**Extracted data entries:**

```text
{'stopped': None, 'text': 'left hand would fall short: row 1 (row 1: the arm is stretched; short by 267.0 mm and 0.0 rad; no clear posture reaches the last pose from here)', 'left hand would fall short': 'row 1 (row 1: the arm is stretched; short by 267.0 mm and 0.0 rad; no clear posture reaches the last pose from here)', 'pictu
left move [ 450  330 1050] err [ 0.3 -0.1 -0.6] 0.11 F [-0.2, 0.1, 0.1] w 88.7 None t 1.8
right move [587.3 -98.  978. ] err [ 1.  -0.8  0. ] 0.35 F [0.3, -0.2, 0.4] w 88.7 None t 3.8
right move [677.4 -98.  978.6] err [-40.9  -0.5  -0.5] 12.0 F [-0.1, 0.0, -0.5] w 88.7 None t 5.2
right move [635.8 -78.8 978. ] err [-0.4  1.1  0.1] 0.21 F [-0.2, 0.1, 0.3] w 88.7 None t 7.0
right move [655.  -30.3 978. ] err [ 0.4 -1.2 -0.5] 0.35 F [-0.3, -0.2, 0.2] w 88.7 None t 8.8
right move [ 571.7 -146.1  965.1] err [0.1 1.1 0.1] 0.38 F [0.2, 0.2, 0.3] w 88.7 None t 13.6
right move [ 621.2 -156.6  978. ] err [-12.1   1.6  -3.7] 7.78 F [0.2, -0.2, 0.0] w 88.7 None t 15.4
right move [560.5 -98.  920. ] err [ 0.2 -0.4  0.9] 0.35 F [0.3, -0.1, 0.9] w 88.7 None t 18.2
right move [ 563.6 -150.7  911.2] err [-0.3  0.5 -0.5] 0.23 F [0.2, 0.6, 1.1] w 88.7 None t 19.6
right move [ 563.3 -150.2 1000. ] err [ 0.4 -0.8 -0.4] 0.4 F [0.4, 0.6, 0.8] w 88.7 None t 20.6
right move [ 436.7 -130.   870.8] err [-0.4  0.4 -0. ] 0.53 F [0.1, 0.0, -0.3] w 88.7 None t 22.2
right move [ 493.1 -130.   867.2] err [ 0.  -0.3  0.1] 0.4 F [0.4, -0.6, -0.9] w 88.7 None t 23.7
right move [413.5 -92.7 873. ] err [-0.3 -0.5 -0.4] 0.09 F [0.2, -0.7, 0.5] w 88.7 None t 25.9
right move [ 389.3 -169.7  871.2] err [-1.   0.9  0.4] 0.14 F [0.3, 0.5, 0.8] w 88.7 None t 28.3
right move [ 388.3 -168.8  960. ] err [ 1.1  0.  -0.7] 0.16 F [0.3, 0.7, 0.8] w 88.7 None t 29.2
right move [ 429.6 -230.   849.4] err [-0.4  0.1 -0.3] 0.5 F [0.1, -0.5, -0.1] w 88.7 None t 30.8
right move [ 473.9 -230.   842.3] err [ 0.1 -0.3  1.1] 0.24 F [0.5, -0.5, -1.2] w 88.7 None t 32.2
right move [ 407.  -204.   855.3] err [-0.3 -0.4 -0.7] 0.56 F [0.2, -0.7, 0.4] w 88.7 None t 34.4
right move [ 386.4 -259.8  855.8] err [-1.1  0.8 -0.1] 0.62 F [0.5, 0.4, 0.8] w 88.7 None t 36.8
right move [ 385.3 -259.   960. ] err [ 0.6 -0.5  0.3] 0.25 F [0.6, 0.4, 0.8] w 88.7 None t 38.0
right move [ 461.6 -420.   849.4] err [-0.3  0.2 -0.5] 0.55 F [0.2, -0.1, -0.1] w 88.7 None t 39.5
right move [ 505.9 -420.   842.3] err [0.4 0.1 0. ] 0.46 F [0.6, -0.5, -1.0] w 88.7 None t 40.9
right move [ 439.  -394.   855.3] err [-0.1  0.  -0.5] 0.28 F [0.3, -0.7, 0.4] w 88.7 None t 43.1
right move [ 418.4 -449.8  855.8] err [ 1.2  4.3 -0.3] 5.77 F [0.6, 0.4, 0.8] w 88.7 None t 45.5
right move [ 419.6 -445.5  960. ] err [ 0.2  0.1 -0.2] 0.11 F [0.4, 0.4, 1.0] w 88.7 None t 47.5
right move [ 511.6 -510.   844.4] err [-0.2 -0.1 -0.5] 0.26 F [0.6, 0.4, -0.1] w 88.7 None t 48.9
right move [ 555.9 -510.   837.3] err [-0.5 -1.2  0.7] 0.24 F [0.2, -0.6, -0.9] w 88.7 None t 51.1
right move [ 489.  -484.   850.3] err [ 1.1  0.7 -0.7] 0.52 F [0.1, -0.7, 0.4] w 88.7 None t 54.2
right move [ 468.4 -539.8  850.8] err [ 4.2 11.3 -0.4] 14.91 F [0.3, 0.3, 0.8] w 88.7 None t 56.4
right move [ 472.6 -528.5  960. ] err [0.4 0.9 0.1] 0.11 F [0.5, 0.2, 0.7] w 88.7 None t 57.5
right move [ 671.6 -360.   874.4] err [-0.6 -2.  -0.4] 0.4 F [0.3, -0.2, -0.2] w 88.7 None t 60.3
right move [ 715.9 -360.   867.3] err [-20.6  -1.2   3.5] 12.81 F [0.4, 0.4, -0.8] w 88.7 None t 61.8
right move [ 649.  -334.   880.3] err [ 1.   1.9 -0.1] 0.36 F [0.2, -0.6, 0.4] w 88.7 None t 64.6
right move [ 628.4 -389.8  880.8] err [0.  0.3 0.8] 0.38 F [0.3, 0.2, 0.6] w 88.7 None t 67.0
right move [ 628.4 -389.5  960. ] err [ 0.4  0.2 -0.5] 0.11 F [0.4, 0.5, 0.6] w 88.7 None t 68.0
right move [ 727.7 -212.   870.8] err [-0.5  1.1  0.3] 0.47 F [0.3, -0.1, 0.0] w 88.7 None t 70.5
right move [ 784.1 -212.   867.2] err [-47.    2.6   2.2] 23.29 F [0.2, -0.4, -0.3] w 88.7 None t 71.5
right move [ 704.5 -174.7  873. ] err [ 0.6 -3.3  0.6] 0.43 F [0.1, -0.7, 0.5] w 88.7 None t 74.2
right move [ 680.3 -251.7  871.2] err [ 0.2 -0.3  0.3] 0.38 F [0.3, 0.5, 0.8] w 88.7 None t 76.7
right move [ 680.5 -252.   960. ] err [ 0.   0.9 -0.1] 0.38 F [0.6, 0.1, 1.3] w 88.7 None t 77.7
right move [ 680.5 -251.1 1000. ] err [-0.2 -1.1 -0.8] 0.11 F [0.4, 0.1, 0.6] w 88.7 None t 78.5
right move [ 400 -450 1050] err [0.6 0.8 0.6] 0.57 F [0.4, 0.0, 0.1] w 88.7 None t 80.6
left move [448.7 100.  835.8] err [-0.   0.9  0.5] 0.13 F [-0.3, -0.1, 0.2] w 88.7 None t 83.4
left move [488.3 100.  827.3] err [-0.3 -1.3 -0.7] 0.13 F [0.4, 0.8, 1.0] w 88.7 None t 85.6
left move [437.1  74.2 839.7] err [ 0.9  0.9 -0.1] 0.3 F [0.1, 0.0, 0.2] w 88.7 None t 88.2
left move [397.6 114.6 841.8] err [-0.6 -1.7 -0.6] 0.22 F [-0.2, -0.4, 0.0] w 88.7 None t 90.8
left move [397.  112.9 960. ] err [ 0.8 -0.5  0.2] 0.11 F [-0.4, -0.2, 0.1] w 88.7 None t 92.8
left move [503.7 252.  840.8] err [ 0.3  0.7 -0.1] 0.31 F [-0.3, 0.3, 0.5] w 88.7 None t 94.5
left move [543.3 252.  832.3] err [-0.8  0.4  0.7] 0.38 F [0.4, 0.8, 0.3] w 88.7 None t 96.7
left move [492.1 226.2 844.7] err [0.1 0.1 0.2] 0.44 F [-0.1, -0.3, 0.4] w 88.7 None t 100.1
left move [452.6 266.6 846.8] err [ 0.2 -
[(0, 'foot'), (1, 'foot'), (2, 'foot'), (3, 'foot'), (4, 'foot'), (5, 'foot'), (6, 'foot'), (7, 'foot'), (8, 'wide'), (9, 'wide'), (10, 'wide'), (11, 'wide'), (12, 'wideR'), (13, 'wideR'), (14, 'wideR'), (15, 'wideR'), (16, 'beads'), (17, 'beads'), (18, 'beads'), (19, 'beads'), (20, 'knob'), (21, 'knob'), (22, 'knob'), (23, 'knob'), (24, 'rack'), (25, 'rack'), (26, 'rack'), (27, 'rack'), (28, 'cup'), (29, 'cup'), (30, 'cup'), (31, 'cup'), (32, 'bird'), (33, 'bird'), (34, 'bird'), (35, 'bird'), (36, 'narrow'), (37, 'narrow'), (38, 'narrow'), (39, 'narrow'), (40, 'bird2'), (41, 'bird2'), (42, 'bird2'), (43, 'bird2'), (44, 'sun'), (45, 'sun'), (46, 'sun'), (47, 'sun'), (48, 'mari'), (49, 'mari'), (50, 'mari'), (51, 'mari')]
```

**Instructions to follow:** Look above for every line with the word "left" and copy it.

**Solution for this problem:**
{'stopped': None, 'text': 'left hand would fall short: row 1 (row 1: the arm is stretched; short by 267.0 mm and 0.0 rad; no clear posture reaches the last pose from here)', 'left hand would fall short': 'row 1 (row 1: the arm is stretched; short by 267.0 mm and 0.0 rad; no clear posture reaches the last pose from here)', 'pictu
left move [ 450  330 1050] err [ 0.3 -0.1 -0.6] 0.11 F [-0.2, 0.1, 0.1] w 88.7 None t 1.8
left move [448.7 100.  835.8] err [-0.   0.9  0.5] 0.13 F [-0.3, -0.1, 0.2] w 88.7 None t 83.4
left move [488.3 100.  827.3] err [-0.3 -1.3 -0.7] 0.13 F [0.4, 0.8, 1.0] w 88.7 None t 85.6
left move [437.1  74.2 839.7] err [ 0.9  0.9 -0.1] 0.3 F [0.1, 0.0, 0.2] w 88.7 None t 88.2
left move [397.6 114.6 841.8] err [-0.6 -1.7 -0.6] 0.22 F [-0.2, -0.4, 0.0] w 88.7 None t 90.8
left move [397.  112.9 960. ] err [ 0.8 -0.5  0.2] 0.11 F [-0.4, -0.2, 0.1] w 88.7 None t 92.8
left move [503.7 252.  840.8] err [ 0.3  0.7 -0.1] 0.31 F [-0.3, 0.3, 0.5] w 88.7 None t 94.5
left move [543.3 252.  832.3] err [-0.8  0.4  0.7] 0.38 F [0.4, 0.8, 0.3] w 88.7 None t 96.7
left move [492.1 226.2 844.7] err [0.1 0.1 0.2] 0.44 F [-0.1, -0.3, 0.4] w 88.7 None t 100.1
left move [452.6 266.6 846.8] err [ 0.2 -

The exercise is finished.